As they are born, they are "naked", as the three graces in this Raphael painting:

Raphael Three Graces

It is possible, but not easy to work with them. So, sometimes, it is useful to see them dressed, as it has been done by Botticelli:

Botticelli Three Graces

Today we will dress them in the matrix form. Using the notation of the previous post, we select an orthonormal basis in V and represent the basic vectors e¹,e²,e³ by the Pauli matrices σ₁, σ₂, σ₃, satisfying σ₁σ₂ = iσ₃.

Pauli matrices

Dressing up τ  is not too difficult once we realize that Pauli matrices are Hermitian, and that the Hermitian, σ_i* = σ_i, and that for Hermitian matrices X,Y, the Hermitian conjugation reverses the order (XY)* = YX. Thus, in the matrix representation of Cl(V) the main anti-automorphism τ is represented by the Hermitian conjugation. This was part of the Exercise in the previous post, and Bjab solved it right. Xor every X in Mat(2,C):

τ(X) = X*.

With π we need to be tricky. We need to reverse the signs of vectors, and vectors are represented by σ_i. Pauli matrices anti-commute σ₁σ₂ = -σ₂σ₁, etc, and their squares are I.  Thus σ₂σ₁σ₂ = - σ₁, and σ₂σ₃σ₂ = - σ₃, but, unfortunately, σ₂σ₂σ₂ =  σ₂. On the other hand, this time "fortunately", σ₂ is the only Pauli matrix that is imaginary! Therefore adding the complex conjugation will do the job:

We try: for every X in Mat(2,C) we define

π(X) = complex_conjugate(σ₂Xσ₂ ) = σ₂ complex_conjugate(X) σ₂.

We check for X = I, for X = σ_i, for X = σ₁σ₂, etc,  for X = σ₁σ₂,σ₃ - it works! So, we managed to dress our π! Now dressing ν is easy. It is the composition of π and τ. We need to take

(σ₂ complex_conjugate(X) σ₂)* = σ₂ (complex_conjugate(X))* σ₂

But Hermitian conjugation is a composition of complex conjugation and matrix transpose! Therefore we have the answer:

ν(X) = σ₂ X^T σ₂.

And so we managed to dress up all of our three graces. They can go out and work for us in a useful way! Which we will do in the following posts.

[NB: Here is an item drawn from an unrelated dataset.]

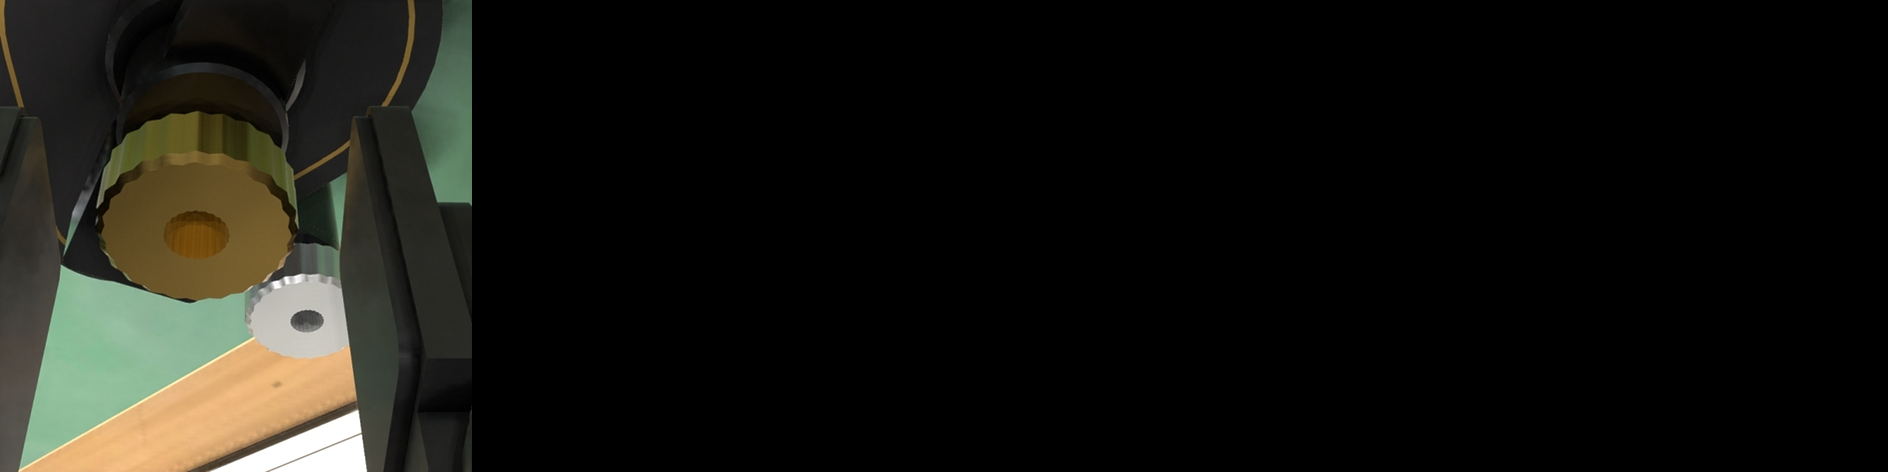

P.S. 08-11-24 10:31 Laura noticed: 

"“So you think all things are simply... patterns of knowledge? A set of instructions that give order? But without matter, there’s nothing to know or organize.”

That's kind of what Ibn al-Arabi says."

P.S. 08-11-244 13:12 Yesterday, I participated in a seminar  «Основания фундаментальной физики» под руководством проф. Ю.С. Владимирова, at Moscow State University (thanks to A.S. for informing me about it). The seminar was online. The title was "Понятие «Охватывающее настоящее» у К. Ф. фон Вайцзеккера". Автор: Севальников Андрей Юрьевич, физик-теоретик и доктор философских наук, профессор, заведующим сектором в Институте философии Российской Академии Наук. Different philosophical concepts of "time" were the main subjects of this talk. But Weizsacker's "Ur" is nothing else but an irreducible module for CL(V). We will discuss it later on.

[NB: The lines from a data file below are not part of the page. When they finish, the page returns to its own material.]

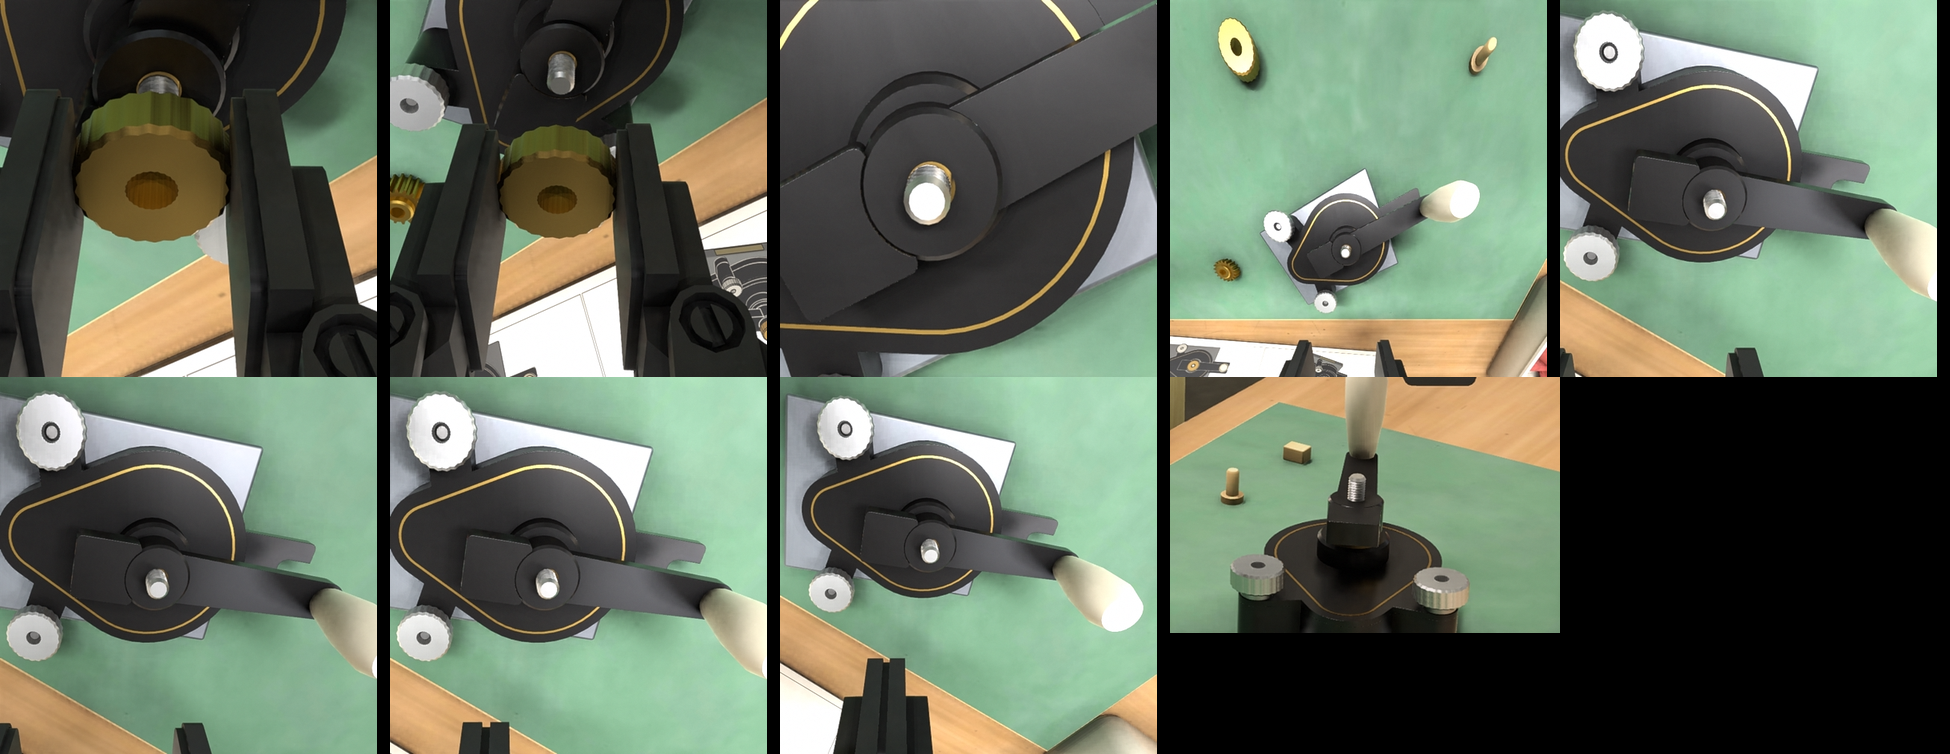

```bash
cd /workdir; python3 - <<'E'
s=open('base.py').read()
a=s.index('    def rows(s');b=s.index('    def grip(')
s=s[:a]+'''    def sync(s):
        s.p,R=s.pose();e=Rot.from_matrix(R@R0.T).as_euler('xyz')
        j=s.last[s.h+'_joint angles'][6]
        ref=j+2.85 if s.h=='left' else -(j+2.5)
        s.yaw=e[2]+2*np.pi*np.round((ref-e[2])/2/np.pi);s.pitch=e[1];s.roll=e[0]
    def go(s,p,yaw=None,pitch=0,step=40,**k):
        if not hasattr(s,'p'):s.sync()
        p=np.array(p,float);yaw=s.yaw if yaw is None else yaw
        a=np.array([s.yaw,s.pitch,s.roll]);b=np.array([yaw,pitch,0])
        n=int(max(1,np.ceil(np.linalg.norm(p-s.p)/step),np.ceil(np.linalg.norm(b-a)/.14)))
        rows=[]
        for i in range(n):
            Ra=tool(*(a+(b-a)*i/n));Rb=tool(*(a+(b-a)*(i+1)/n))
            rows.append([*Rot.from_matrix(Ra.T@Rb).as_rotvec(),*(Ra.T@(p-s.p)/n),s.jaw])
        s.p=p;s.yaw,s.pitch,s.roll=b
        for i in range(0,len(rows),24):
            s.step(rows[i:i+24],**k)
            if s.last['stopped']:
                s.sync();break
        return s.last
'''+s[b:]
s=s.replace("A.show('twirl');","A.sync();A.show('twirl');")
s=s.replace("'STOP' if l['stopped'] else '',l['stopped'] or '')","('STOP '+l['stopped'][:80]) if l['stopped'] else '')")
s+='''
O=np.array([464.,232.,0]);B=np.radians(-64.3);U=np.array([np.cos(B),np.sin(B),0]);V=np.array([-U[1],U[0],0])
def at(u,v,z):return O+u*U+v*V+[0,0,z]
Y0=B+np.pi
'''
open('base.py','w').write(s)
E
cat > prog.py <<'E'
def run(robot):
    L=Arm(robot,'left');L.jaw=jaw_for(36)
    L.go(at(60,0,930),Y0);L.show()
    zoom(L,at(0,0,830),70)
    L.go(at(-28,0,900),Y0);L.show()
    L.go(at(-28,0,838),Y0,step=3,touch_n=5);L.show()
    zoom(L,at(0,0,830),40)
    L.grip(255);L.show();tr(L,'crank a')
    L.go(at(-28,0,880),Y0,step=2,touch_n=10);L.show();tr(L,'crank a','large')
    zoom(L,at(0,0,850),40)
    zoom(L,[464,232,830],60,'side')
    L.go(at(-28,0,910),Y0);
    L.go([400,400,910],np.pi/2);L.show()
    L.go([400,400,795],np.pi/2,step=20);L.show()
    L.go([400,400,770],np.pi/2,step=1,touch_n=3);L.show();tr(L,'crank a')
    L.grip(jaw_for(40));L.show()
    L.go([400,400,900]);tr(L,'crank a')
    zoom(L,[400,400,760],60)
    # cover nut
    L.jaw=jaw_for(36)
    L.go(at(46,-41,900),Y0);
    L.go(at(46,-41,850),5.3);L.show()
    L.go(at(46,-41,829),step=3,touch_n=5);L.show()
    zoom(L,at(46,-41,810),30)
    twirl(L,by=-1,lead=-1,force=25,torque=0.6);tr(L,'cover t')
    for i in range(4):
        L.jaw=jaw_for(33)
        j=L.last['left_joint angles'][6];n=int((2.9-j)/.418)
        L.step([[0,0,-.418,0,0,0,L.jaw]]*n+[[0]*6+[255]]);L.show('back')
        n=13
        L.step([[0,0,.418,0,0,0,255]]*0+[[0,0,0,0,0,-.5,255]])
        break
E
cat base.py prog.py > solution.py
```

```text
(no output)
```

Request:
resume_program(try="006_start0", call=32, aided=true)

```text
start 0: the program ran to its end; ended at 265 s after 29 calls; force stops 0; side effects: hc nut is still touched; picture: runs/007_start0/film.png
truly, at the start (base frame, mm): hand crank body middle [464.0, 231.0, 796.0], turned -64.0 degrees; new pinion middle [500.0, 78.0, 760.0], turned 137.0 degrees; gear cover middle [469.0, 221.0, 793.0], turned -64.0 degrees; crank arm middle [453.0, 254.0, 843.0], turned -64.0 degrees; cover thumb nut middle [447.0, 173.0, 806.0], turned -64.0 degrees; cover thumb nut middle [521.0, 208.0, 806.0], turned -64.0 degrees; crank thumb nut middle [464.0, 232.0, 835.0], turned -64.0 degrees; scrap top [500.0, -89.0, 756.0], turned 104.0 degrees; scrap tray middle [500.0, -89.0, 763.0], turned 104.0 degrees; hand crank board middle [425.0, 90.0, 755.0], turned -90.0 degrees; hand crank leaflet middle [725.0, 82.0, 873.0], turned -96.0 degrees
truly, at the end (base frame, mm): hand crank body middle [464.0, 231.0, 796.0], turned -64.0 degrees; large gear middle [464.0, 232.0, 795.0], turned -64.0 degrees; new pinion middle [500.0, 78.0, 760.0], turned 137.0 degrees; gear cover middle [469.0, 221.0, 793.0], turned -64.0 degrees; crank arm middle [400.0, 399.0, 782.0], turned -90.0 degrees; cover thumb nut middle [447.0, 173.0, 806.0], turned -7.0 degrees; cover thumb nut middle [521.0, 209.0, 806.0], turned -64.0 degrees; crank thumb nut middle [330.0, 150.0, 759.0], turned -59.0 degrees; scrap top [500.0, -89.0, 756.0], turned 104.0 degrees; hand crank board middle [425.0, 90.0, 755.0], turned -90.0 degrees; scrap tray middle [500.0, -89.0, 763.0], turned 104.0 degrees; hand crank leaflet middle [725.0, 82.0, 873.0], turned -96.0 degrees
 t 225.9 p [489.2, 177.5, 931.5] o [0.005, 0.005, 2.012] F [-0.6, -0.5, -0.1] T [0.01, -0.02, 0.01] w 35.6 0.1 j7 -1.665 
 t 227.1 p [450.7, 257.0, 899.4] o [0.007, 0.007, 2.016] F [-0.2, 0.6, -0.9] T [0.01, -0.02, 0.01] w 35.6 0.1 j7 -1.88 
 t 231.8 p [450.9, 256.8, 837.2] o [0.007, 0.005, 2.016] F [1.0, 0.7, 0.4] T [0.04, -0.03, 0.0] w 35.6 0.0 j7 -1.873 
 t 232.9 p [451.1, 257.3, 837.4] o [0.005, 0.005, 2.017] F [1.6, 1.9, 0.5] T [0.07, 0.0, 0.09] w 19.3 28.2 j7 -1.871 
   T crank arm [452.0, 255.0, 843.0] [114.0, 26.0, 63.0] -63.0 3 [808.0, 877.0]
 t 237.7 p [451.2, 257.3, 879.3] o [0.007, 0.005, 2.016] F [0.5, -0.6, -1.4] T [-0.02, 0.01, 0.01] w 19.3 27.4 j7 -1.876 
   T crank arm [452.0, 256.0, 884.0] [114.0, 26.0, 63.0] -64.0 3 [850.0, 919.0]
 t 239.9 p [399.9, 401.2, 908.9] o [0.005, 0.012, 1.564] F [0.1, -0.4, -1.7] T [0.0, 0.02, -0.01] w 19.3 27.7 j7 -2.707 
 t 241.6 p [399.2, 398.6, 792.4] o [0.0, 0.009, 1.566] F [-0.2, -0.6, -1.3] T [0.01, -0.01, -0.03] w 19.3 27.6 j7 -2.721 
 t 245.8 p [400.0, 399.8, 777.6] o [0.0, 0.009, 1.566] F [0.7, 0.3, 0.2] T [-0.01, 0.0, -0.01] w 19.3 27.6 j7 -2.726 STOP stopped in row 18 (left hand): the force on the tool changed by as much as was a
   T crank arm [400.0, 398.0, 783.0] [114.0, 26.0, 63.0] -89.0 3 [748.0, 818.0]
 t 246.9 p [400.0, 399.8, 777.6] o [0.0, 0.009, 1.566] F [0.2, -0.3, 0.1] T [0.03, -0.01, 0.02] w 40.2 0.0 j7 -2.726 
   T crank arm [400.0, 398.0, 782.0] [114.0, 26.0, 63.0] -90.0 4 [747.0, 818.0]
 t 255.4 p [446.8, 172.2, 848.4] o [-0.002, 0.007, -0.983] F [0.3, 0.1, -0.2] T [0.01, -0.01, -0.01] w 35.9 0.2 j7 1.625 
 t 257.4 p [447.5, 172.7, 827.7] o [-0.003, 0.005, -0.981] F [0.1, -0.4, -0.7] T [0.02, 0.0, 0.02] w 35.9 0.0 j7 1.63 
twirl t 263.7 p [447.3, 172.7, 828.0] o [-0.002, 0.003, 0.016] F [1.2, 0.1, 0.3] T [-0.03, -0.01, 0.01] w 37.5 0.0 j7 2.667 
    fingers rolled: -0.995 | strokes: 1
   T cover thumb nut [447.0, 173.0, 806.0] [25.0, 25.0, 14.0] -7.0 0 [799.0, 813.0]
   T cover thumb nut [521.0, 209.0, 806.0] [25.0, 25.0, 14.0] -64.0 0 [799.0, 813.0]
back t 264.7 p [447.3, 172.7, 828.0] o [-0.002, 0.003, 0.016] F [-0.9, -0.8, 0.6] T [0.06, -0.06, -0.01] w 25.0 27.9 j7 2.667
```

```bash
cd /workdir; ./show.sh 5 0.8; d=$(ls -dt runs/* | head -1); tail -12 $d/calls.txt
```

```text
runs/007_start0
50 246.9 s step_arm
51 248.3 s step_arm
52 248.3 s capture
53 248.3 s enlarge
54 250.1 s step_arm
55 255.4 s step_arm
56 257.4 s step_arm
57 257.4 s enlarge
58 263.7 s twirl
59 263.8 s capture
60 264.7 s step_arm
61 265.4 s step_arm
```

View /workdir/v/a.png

For me it was a real pleasure to see Gennady Shipov as a participant of the discussion. When the discussion touched the subject of Quantum Mechanics, Gennady, with a smile on his face,  made a very good remark to the participating mainly philosophers of science. He remarked that there is no single proof that QM (extensively quoted in the talk) is a complete theory. Other participants could not really argue his point!